Genetic analysis of mesangial matrix expansion in aging mice and identification of Far2 as a candidate gene

Abstract

Aging of the kidney is associated with renal damage, in particular mesangial matrix expansion (MME). Identifying the genes involved in this process will help to unravel the mechanisms of aging and aid in the design of novel therapeutic modalities aimed at prevention and regression. In this study, structural changes in glomeruli of 24 inbred mouse strains were characterized in male mice at 6, 12, and 20 months of age. Haplotype association mapping was used to determine genetic loci associated with the presence of MME at 20 months. This analysis identified a significant association with a 200-kb haplotype block on chromosome 6 containing Far2. Sequencing revealed that mouse strains with MME contain a 9-bp sequence in the 5' untranslated region of Far2 that is absent in most of the strains without MME. Real-time PCR showed a two-fold increase in the expression of Far2 in the kidneys of strains with the insert, and subsequent experiments performed in vitro with luciferase reporter vectors showed that this sequence difference causes differential expression of Far2. Overexpression of Far2 in a mouse mesangial cell line induced upregulation of platelet activating factor and the fibrotic marker TGF-β. This upregulation of MME-promoting factors may result, in part, from the FAR2-catalyzed reduction of fatty acyl-coenzyme A to fatty alcohols, which are possible precursors of platelet activating factor. Overall, these data suggest the identification of a novel pathway involved in renal aging that may yield therapeutic targets for reducing MME.

Figure 1.

Periodic acid-Schiff staining reveals MME in NZW/LacJ, KK, and SM mice but not in LP/J, SWR, and WSB mice at 20 months of age. (A–C) Glomerulus of a 20-month-old male mouse without MME, LP/J (A), SWR (B), and WSB (C). (D-F) Glomerulus of a male NZW/LacJ (D), KK (E), and SM (F) mouse with MME. Broadened mesangium (arrow). Original magnification, ×200.

Figure 2.

Strain and age-dependent increase in matrix accumulation. For each strain the mean percentage and SD of affected glomeruli are shown at 20 (gray bar), 12 (white bar), and 6 (black bar) months of age.
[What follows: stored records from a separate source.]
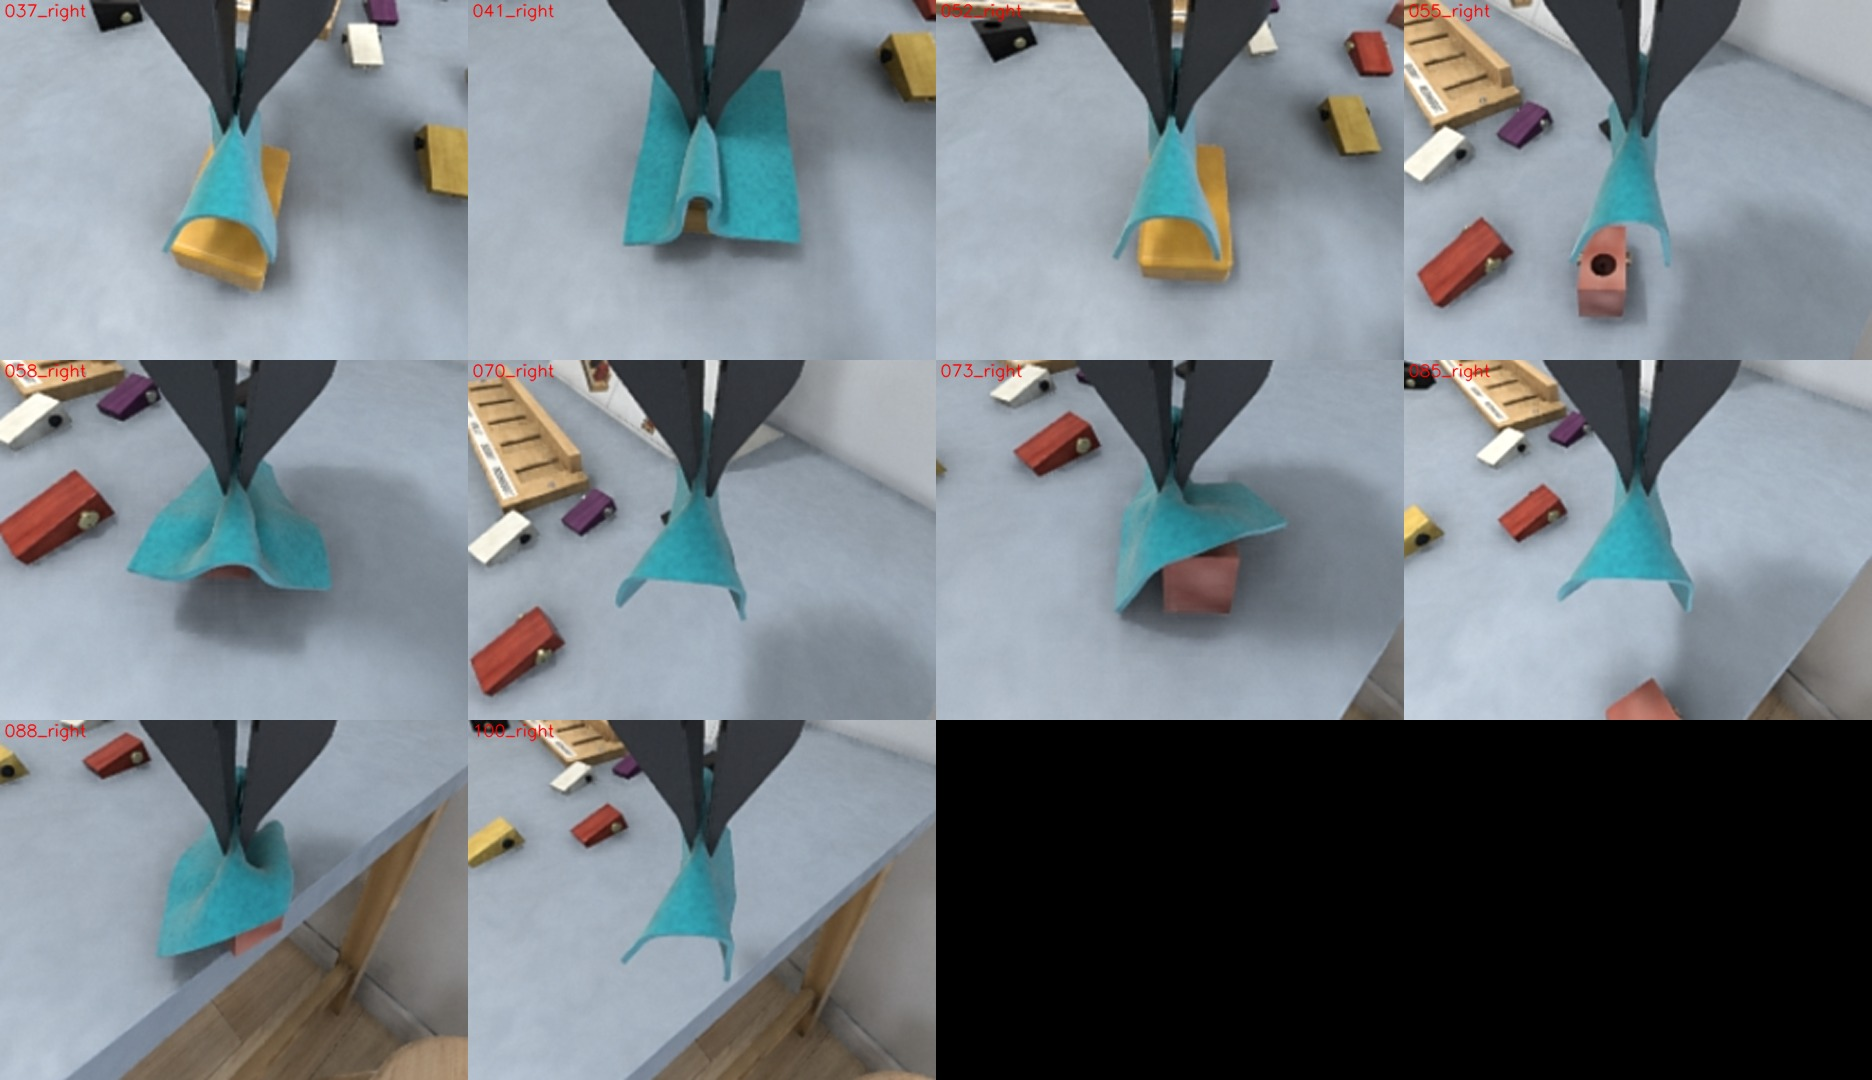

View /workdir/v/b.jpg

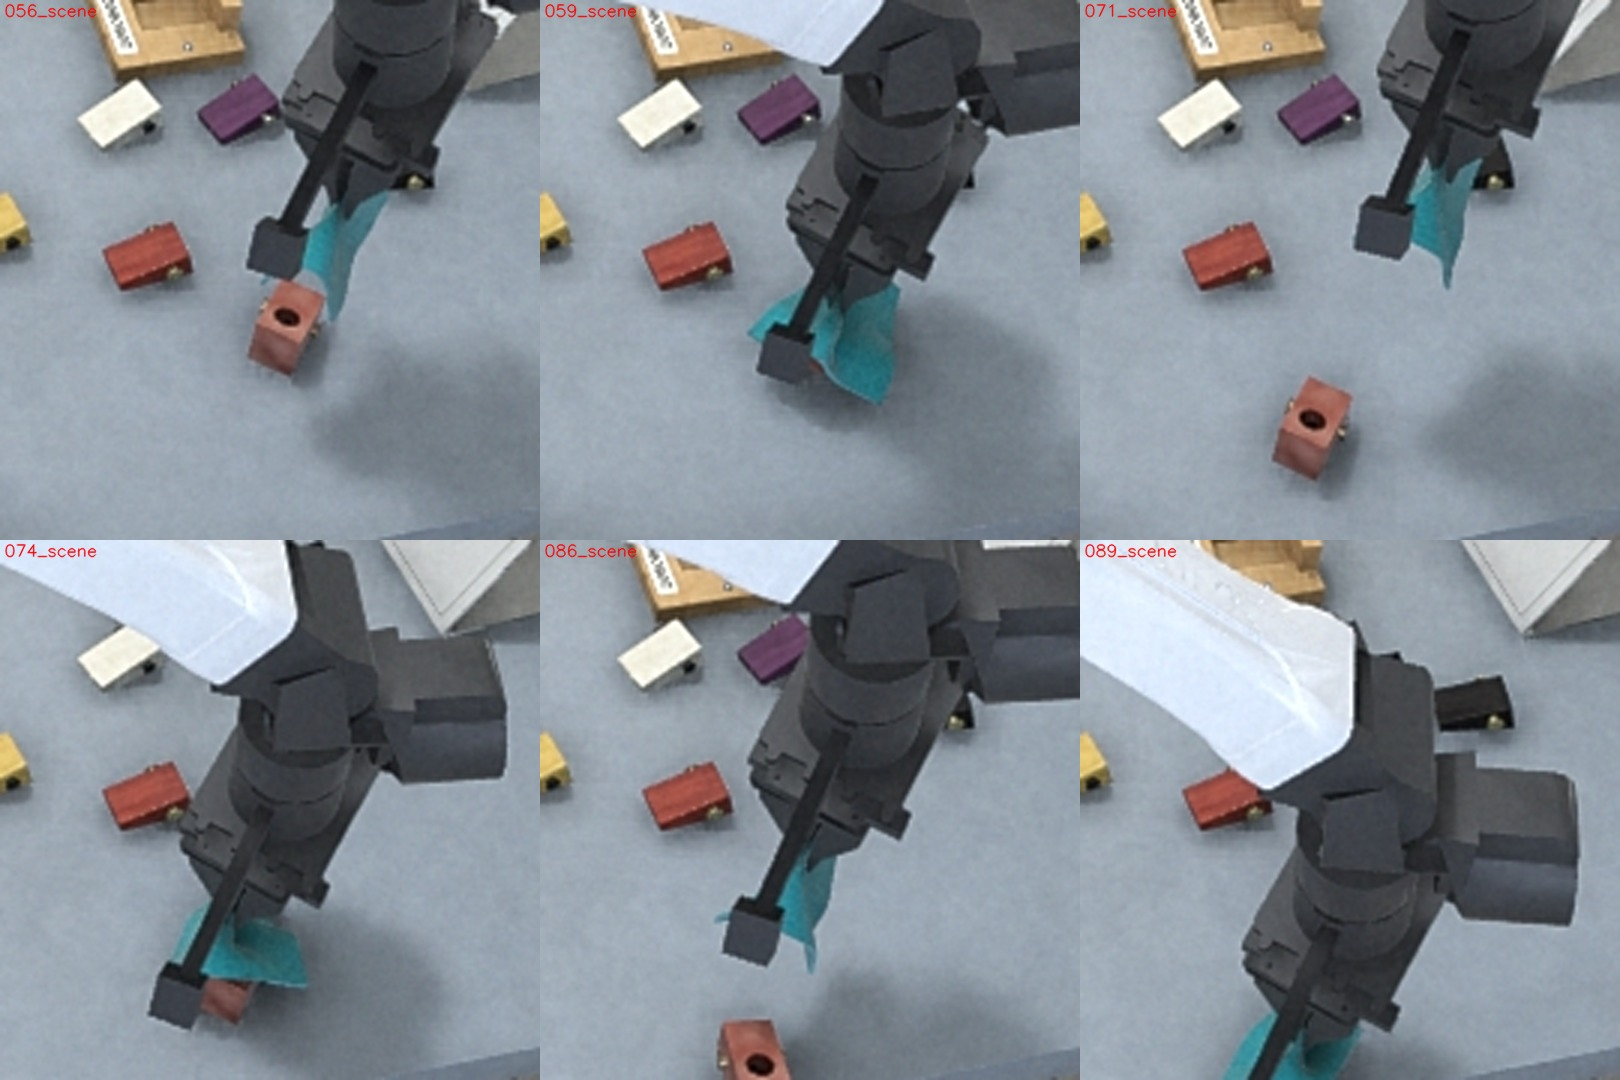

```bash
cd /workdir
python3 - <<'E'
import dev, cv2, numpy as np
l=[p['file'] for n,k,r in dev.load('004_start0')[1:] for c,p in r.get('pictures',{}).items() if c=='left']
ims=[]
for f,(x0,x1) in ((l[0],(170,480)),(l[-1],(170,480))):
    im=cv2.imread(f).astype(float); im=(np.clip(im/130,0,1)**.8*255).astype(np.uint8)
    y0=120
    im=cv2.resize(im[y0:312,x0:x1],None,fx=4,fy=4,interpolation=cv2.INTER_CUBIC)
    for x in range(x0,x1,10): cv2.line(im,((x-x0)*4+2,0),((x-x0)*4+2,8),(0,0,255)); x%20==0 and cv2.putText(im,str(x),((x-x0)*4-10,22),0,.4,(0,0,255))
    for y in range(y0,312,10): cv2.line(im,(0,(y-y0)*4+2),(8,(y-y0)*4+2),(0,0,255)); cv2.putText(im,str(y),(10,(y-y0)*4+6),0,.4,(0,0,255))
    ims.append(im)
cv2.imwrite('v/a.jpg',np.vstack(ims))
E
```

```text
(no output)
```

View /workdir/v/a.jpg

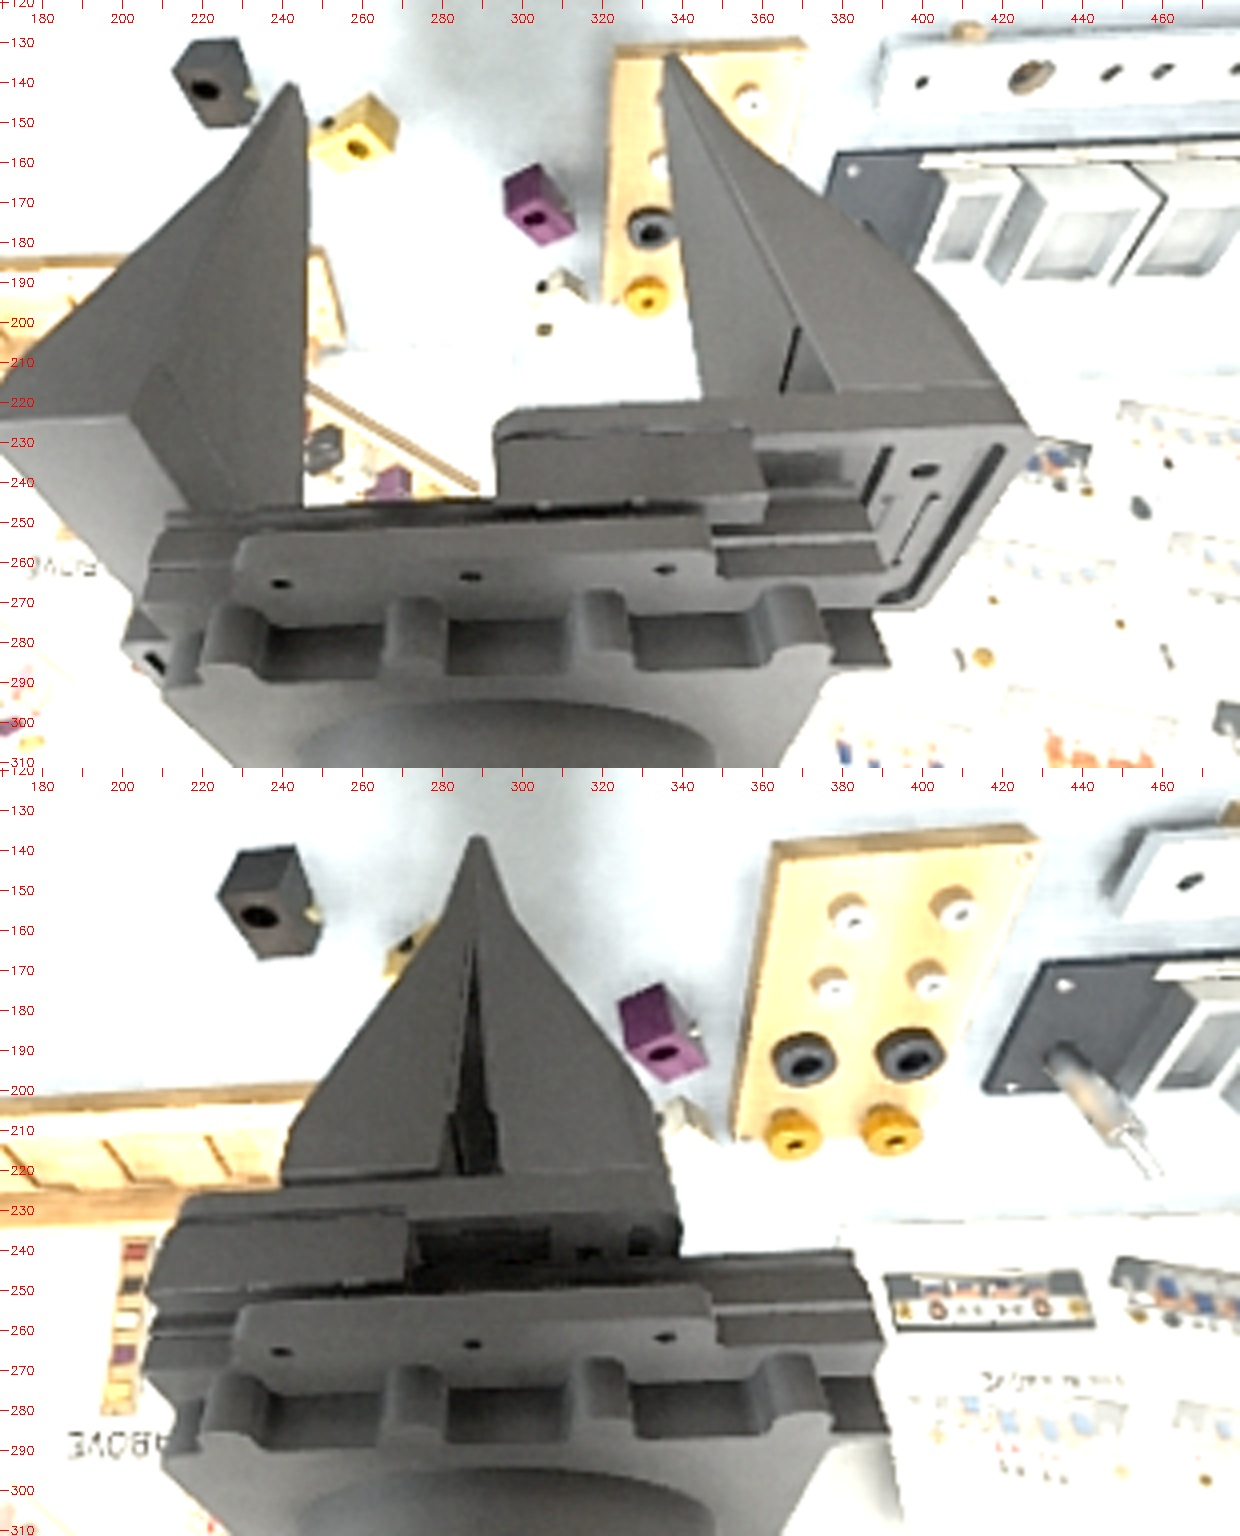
Scoring at a younger time point was performed only if the threshold of 10% was reached at the 20-month time point. At each time point, n=6, except for P at 12 months (n=3). The results represent the mean ± SD.

Figure 3.

Genome-wide scan for MME. The significant threshold was set to P<10⁻⁶.

Figure 4.

Association and expression of Far2. (A) The haplotype block between rs32310749 and rs30560187 is associated with MME. The only gene found in this region is Far2. The 9-bp sequence CTCGAGTGC is absent in 7 of 11 strains without MME. (B) Far2 expression levels correlate with MME. The results represent the mean ± SEM. Comparing all animals (regardless of strain) with and without MME using a t test showed a significant difference (P<0.01).

Figure 5.

The 9-bp indel in the promoter region of Far2 influences gene expression. (A) Both alleles of the 5′UTR of Far2 were cloned in front of the luciferase gene of pGL4.10 and co-transfected with 4.73 into MES 13 mesangial cells and NMu3Li liver cells. (B) Relative luciferase expression in the allele with the 9-bp insert is significantly higher compared with the allele without the insert. The results represent the mean ± SEM.

Figure 6.

Far2 overexpression causes upregulation of PAF and TGF-β. PAF protein levels are significantly upregulated in the media of MES-13 cells transfected with pCMV6-Far2 compared with the media of cells transfected with pCMV6 control vector (P<0.05). The expression of TGF-β is also significantly increased in the cells overexpressing Far2 compared with the control (P<0.02). The results represent the mean ± SEM.